Si bien el ser humanos cuenta con
numerosas habilidades y herramientas para hacer frente a los avatares de la
fortuna, “sólo del Hades no tendrá escapatoria”. Ese es el suelo firme de toda
reflexión sobre la vida y sus potenciales sentidos. Sobre si vamos a morir no
podemos deliberar – es este un “dato” inalterable de nuestra condición -;
recuérdese el categórico juicio de
Aristóteles respecto de que “nadie delibera sobre lo que no puede ser de otra
manera ni sobre lo que no es capaz de hacer”[2]. Sobre lo que sí podemos
deliberar es acerca del valor o la pertinencia de las acciones, hábitos y
propósitos que pueden brindarle una orientación a la vida. La finitud y nuestra
percepción de su carácter inexorable están a la base de cualquier forma de
discernimiento práctico, como un elemento constitutivo del horizonte subyacente
a nuestros juicios, para expresarlo desde categorías fenomenológicas.

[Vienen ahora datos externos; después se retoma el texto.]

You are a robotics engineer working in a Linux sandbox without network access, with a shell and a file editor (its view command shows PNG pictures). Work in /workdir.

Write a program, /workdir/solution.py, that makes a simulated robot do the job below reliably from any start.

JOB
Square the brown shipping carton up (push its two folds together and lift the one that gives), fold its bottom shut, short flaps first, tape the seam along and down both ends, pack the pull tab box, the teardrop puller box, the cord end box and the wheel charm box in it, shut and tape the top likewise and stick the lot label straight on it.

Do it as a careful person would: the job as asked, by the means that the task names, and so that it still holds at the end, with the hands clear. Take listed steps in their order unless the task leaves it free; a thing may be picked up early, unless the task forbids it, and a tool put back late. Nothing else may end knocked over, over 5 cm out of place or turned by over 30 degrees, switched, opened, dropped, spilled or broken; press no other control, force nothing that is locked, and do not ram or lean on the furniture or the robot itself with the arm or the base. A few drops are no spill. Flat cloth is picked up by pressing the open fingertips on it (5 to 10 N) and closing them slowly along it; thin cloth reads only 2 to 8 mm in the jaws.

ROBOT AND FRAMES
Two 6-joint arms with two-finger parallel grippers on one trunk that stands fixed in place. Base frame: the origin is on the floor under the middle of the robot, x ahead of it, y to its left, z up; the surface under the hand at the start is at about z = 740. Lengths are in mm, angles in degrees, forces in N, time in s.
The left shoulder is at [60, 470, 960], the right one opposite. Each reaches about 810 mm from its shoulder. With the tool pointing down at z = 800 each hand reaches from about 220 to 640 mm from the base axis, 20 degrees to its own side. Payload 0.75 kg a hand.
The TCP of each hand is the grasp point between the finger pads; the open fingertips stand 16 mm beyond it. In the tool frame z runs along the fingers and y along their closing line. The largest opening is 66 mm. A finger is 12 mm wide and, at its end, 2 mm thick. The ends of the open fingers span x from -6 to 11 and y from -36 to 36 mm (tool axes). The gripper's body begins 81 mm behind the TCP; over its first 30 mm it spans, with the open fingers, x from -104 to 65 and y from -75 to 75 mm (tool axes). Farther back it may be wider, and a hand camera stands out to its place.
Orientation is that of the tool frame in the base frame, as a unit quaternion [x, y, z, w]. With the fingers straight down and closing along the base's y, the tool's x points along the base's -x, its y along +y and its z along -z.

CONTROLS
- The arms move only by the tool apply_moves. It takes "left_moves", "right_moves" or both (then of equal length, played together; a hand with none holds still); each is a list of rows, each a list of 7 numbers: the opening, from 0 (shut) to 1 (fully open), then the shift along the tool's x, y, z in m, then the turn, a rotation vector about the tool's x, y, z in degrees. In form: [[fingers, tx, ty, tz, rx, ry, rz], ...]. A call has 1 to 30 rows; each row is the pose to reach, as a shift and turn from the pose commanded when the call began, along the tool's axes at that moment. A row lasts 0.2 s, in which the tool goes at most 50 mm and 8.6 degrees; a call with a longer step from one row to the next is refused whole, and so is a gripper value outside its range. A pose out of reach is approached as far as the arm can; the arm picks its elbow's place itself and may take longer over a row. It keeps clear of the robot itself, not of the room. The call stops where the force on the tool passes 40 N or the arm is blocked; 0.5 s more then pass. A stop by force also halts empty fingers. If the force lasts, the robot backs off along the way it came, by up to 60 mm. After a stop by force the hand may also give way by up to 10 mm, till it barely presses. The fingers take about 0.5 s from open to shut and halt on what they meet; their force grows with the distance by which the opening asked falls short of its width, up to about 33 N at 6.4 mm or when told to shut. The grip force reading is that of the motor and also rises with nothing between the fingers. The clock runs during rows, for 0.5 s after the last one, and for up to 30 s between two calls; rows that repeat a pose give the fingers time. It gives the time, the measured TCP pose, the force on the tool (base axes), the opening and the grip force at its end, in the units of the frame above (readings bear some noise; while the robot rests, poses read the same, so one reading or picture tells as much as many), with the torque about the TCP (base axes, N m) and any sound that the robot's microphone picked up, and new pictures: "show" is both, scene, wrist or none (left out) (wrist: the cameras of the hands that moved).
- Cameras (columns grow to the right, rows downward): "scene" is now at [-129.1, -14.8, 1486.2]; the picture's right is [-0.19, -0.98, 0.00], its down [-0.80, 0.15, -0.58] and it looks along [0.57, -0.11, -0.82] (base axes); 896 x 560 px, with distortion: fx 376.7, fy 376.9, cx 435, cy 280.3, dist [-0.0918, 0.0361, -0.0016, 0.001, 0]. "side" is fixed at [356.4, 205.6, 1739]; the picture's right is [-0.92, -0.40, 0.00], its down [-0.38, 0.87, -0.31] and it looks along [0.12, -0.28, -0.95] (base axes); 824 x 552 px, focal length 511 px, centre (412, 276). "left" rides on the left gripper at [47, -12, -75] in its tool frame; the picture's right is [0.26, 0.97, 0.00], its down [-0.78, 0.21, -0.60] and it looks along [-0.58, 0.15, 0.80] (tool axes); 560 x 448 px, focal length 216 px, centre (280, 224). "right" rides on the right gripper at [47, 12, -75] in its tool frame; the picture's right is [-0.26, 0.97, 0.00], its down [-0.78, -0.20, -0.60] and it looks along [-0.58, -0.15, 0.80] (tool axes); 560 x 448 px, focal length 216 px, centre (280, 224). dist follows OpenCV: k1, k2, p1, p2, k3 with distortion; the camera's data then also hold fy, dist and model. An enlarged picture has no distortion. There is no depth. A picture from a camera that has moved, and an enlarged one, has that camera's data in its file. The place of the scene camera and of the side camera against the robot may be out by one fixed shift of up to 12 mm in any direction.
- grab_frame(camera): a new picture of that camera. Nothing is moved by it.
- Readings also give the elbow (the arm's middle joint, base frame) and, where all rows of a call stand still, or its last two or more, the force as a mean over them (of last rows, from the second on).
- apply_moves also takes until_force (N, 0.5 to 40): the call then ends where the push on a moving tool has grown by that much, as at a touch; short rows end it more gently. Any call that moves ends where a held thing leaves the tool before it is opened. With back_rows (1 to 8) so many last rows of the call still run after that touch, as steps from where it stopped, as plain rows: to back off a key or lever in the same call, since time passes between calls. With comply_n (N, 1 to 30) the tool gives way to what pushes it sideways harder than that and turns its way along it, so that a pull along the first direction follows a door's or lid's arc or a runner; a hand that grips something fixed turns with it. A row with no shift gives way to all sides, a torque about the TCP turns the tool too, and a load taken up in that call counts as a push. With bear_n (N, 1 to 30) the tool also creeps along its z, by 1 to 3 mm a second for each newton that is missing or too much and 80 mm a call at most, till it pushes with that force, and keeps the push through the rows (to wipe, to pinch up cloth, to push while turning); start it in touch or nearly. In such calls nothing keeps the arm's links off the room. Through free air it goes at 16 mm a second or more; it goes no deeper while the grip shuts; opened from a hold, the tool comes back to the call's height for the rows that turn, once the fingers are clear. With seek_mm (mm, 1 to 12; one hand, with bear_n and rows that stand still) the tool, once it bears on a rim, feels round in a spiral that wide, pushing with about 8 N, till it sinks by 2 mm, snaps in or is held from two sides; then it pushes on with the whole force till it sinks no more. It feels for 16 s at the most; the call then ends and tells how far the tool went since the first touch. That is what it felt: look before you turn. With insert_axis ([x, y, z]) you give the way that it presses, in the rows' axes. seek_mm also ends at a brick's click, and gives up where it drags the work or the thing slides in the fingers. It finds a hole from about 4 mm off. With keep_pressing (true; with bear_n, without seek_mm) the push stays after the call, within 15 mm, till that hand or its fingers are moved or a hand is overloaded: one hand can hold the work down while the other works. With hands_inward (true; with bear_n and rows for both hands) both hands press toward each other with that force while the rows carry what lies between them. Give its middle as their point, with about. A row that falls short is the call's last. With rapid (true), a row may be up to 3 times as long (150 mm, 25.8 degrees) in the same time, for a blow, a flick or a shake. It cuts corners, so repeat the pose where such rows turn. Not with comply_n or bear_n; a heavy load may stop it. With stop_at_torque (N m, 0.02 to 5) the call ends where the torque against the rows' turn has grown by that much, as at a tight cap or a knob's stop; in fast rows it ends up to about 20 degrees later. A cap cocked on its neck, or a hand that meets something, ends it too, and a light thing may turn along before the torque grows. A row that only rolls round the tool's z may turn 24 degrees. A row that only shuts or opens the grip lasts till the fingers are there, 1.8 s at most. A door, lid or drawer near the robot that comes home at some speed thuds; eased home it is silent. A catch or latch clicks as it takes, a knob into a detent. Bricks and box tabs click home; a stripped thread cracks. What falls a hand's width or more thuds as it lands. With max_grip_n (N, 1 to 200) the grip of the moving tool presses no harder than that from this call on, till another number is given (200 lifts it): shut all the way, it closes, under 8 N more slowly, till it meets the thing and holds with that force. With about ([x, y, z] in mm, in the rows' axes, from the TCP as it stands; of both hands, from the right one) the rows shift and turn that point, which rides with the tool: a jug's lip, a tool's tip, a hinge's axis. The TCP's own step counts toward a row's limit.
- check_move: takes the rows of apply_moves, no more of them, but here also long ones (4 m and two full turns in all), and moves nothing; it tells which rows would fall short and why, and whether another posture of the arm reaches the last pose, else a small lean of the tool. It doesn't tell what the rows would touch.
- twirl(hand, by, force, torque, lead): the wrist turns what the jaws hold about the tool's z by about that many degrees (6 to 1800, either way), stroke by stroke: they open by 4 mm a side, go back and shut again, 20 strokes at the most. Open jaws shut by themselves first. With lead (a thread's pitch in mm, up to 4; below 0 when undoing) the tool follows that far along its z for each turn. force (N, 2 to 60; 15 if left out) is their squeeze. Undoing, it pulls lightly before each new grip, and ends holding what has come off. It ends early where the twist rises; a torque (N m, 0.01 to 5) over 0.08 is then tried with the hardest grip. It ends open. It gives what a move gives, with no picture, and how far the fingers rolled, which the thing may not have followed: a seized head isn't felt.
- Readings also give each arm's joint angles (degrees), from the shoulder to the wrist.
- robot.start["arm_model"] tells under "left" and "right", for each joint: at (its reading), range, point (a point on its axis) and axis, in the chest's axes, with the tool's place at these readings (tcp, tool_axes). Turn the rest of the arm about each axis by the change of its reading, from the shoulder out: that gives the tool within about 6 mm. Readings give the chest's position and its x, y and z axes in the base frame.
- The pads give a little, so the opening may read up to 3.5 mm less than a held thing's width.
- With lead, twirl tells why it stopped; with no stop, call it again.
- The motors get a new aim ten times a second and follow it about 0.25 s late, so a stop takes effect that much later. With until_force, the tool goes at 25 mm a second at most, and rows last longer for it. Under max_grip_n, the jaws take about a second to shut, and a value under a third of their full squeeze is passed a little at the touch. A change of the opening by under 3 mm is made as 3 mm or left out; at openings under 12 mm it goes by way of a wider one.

Cómo vivir y cómo morir son asuntos de
crucial importancia ética y política que son susceptibles de deliberación y
elección. El cuerpo y la mente de los agentes están expuestos al deterioro y a
la desactivación final de sus capacidades, pero mientras ellas estén en
pleno funcionamiento, el agente tiene la
oportunidad de conducir su vida en términos de distinciones de valor que pueda justificar.
El cuidado y la discusión de estas
distinciones hacen manifiesto los sentidos posibles de la vida. “Todos los mortales deben pagar el tributo de la muerte”,
afirmaba Heracles en el drama, “y no hay ninguno que sepa si vivirá al día
siguiente”: esta convicción impulsa a los agentes a asignarle a la vida
propósitos que puedan trascender el ciclo vital animal (nacimiento,
crecimiento, muerte) y configuran una vida humana con sentido; en la medida en
que determinados modos de ser y de actuar conscientemente elegidos pueden ser
considerados intrínsecamente valiosos y dignos de recuerdo[3].